Screen Shot 2016-01-10 at 7.25.48 PM.png


Commerce between Europe and North America has literally come to a halt. For the first time in known history, not one cargo ship is in-transit in the North Atlantic between Europe and North America. All of them (hundreds) are either anchored offshore or in-port. NOTHING is moving.

This has never happened before. It is a horrific economic sign; proof that commerce is literally stopped.

The reason commerce has stopped is simple: People are not buying things. When people do not buy things, retailers do not sell things, so they do not order more goods for stock.
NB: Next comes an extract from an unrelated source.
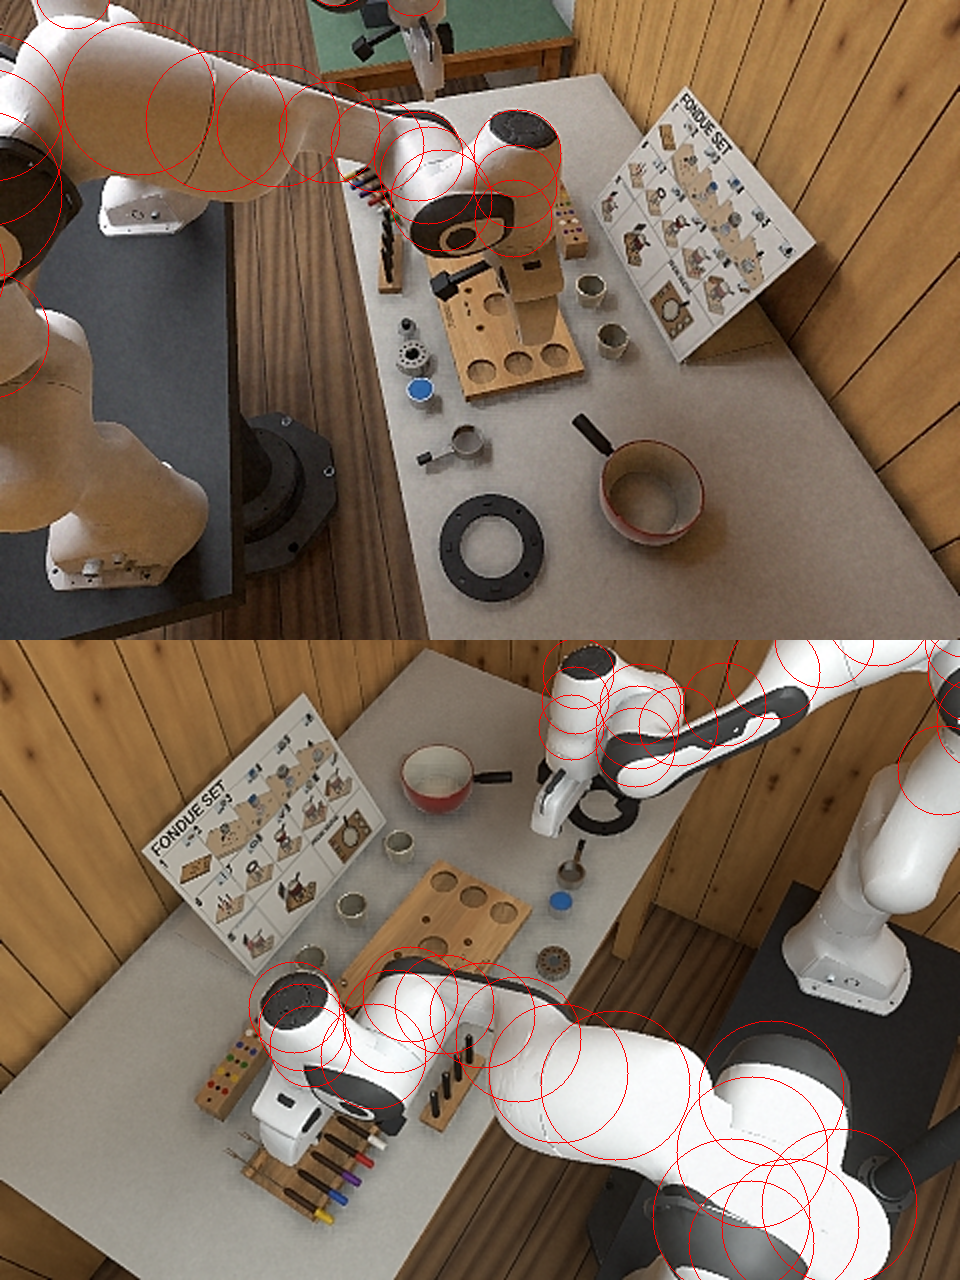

When retailers do not order goods, manufacturers don't make anything because there are no orders to fill. When manufacturers do not make goods, they don't order raw materials for manufacturing.

When there are no orders for raw materials, commodities sellers do not sell raw materials. When no raw materials are sold, there is no shipping by large cargo ships, (or railroads or tractor trailers) to move anything.

Put simply, the global economy is LITERALLY stopping. Right now. Today.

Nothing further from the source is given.